Si osserva il continuo utilizzo di lessemi riferiti all'universo del
non-essere e sotto questa luce forse
va letto anche un personaggio difficile come quello di Wagner, altra
figura indefinita che si presenta
dicendo: "Sono Richard Wagner, sono di passaggio". E poi: "(...) Sono
ritornato nel mondo da
spettatore". A Wagner Carratoni mette in bocca una tirata contro tutto
e tutti ma in particolare
contro l'arte che è oggi diventata "prodotto di mestiere".
Manio si trova accanto a Wagner ma, non potendo allontanarsi
fisicamente, si allontana
mentalmente perpetuando il suo nichilismo.
Accanto a Manio altri personaggi condividono alcune sue
caratteristiche. Anche Giada dirà:
"Godevo della mia non appartenenza".
Nei confronti di Giada Manio prova il timore di lasciarsi andare al
sentimento: " Non capisce che
l'ho fatto apposta per mostrarle un'avversità eloquente, un po'
per rigettare quel certo sentimento
capzioso. Così detto amore o quasi, esaltato a sproposito da
certi
lacrimatori di storie rosa, che
incitano a sdolcinature senza fine".
Manio si sente provvisorio e in tutto il romanzo si respira un'aria di
frammentarietà e di precarietà.
Dice: " Mi sembra che la storia che vorrei conoscere meglio, essendo
parte integrante di me, non mi
riguardi". E poi: "Che desidero? Nulla". E ancora: "Vorrei disintegrare
le membra, renderle
gementi, mutilarle, paralizzarle, sezionarle, in nome di una rivolta
contro me stesso e contro il
desiderio spasmodico che non so cosa sia e perché lo avverta".
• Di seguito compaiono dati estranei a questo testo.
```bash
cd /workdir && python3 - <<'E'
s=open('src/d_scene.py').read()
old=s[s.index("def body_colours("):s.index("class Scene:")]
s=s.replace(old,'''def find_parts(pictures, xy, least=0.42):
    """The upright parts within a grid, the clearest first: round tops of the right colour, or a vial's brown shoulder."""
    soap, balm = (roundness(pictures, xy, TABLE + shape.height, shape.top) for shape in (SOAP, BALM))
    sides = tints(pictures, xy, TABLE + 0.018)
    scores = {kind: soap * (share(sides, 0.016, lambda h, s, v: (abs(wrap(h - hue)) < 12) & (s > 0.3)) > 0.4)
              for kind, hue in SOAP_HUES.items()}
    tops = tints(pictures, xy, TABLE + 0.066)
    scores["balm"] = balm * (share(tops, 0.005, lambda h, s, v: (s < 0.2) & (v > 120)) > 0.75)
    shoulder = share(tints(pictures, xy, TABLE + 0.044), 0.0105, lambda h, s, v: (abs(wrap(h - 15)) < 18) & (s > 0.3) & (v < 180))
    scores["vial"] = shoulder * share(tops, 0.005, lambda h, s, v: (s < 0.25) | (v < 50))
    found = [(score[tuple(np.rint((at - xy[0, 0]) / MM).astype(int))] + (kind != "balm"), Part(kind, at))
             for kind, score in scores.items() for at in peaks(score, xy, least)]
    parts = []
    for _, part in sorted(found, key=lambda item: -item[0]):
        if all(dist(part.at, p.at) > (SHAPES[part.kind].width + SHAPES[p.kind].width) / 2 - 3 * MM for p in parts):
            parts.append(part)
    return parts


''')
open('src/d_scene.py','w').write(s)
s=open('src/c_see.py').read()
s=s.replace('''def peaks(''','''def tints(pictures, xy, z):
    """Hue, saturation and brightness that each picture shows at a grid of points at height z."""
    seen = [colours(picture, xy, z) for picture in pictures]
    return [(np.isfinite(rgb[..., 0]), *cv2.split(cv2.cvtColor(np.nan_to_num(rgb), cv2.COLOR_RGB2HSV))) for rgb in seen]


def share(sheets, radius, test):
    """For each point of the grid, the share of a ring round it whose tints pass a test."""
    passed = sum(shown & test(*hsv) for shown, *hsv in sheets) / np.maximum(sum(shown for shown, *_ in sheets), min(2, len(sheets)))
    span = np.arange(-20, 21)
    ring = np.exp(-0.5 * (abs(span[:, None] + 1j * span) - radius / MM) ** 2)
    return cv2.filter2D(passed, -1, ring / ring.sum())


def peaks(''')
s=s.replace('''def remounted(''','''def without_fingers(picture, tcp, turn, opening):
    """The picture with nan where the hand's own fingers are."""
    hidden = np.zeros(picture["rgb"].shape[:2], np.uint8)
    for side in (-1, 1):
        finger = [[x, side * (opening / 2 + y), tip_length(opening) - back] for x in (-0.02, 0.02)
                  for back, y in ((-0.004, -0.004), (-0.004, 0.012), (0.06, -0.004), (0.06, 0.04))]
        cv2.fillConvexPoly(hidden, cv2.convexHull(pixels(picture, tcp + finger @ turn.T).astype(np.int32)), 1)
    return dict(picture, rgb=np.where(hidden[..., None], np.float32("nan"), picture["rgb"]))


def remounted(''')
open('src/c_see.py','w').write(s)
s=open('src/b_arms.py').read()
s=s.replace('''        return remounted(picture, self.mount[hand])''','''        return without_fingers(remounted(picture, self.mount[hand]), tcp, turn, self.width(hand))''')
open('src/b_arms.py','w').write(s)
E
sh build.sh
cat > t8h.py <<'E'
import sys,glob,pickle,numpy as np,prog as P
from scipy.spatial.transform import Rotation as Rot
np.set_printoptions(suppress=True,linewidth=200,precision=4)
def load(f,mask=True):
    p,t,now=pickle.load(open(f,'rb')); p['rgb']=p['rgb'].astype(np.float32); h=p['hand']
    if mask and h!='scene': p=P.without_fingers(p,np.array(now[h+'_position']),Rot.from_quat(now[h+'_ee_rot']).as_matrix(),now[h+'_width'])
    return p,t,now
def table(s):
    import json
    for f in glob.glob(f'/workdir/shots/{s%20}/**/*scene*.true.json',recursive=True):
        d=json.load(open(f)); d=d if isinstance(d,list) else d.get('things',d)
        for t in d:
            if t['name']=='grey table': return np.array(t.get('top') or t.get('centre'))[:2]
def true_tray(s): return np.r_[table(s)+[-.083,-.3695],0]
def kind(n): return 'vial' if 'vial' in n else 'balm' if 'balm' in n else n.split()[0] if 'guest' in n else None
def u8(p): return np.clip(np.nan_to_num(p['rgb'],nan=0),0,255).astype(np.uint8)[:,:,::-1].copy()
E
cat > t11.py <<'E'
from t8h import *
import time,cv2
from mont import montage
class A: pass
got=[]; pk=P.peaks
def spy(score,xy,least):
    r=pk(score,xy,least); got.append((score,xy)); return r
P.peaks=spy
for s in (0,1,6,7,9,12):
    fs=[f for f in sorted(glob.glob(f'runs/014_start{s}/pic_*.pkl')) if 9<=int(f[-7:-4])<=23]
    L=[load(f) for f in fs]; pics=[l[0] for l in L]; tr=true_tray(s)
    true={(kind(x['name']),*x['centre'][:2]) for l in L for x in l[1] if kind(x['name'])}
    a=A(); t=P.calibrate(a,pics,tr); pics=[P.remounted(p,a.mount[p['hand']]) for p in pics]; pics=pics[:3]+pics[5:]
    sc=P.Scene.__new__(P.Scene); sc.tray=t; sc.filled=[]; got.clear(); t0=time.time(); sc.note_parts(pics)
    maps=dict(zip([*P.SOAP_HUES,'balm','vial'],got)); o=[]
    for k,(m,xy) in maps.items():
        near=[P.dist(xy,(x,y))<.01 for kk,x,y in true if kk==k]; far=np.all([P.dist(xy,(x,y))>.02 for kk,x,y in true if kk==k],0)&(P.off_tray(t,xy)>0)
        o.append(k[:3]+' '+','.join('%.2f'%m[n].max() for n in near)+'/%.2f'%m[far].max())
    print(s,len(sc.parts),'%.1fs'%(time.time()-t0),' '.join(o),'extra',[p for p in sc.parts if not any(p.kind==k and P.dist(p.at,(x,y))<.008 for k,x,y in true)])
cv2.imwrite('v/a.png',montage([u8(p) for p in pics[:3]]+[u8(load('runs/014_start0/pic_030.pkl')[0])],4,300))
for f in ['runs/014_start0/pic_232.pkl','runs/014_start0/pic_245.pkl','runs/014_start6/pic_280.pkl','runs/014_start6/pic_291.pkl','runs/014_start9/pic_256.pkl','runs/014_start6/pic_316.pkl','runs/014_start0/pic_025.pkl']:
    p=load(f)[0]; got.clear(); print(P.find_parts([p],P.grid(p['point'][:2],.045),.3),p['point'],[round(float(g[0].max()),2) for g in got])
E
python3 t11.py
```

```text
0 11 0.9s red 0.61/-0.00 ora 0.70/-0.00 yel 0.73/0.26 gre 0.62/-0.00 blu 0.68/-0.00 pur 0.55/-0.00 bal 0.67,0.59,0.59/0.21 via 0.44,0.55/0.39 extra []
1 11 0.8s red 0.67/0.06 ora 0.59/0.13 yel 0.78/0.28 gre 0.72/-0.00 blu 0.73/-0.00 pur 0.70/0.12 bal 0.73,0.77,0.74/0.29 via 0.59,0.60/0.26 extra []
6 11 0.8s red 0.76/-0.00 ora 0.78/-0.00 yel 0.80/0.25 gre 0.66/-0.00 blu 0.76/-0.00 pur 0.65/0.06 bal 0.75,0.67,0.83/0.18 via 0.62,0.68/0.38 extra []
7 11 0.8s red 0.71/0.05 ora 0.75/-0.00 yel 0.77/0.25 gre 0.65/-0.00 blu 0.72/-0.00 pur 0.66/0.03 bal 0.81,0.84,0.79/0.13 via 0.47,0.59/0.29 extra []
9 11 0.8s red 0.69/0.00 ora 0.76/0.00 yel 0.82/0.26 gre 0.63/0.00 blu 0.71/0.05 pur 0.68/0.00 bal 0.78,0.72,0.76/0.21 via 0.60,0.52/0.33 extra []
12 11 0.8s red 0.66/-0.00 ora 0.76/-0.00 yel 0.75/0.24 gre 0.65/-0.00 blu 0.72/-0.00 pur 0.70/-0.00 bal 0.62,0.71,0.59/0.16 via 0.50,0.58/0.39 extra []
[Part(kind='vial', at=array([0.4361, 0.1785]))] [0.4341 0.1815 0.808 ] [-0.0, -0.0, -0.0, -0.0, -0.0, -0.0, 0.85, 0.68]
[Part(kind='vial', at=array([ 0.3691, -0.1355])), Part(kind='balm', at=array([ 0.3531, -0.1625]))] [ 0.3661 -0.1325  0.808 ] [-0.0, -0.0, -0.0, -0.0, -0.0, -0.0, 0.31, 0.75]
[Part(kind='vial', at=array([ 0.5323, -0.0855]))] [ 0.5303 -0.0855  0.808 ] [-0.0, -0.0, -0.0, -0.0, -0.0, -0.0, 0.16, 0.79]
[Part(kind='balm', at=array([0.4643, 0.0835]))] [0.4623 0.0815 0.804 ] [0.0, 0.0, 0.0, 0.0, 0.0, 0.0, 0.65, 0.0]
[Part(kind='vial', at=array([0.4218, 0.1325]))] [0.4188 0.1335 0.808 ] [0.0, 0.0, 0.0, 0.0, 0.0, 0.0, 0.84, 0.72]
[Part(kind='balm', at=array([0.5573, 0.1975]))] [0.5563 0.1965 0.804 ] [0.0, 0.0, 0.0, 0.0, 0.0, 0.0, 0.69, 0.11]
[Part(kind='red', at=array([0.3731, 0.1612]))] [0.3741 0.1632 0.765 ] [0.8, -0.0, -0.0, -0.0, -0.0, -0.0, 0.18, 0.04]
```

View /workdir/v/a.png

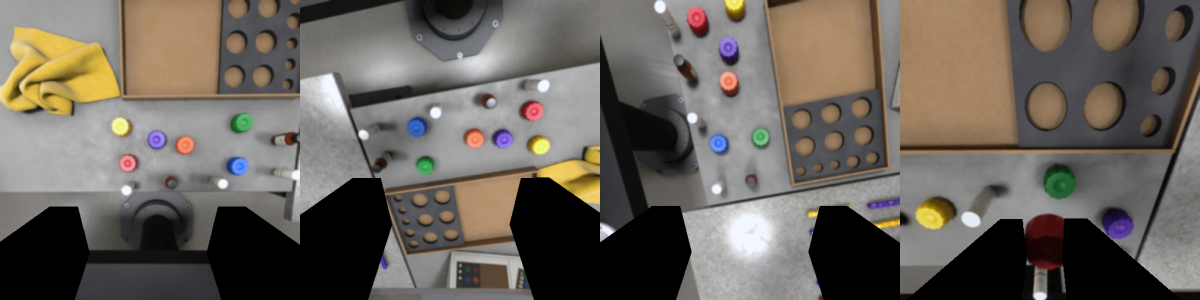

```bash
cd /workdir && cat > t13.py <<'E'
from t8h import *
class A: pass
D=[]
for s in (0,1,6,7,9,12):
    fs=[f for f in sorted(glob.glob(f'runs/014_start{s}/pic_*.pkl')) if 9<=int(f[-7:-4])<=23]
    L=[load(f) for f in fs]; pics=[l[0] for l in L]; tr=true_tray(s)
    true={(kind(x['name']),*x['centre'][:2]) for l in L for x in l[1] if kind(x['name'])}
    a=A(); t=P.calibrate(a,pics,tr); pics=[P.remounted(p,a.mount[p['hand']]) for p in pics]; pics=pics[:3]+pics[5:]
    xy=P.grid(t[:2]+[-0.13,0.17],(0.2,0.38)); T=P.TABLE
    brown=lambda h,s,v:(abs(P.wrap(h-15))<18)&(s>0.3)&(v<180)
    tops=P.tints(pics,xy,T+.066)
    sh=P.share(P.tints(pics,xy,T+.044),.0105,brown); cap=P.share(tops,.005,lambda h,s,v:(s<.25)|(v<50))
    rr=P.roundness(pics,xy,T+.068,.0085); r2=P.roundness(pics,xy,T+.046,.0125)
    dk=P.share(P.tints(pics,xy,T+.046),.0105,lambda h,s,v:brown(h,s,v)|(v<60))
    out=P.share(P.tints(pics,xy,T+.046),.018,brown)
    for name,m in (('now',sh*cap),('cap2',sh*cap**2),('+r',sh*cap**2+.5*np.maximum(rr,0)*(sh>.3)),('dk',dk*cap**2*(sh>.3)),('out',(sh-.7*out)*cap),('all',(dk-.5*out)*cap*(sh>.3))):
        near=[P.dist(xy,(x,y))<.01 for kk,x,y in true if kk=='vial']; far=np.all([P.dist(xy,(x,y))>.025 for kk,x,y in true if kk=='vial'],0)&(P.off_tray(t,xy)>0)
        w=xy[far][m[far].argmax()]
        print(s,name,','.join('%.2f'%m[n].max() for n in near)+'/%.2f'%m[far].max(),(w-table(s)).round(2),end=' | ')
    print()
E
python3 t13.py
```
Manio intellettuale dis-integrato in una società che non
riconosce come sua diviene simbolo di una
protesta rinunciataria, tanto più dolorosa quanto più
vissuta a livello psico-esistenziale e assurge a
rappresentante di una nuova forma di malattia sociale in una
realtà nella quale alla presenza si
sostituisce l'assenza al desiderio la voglia.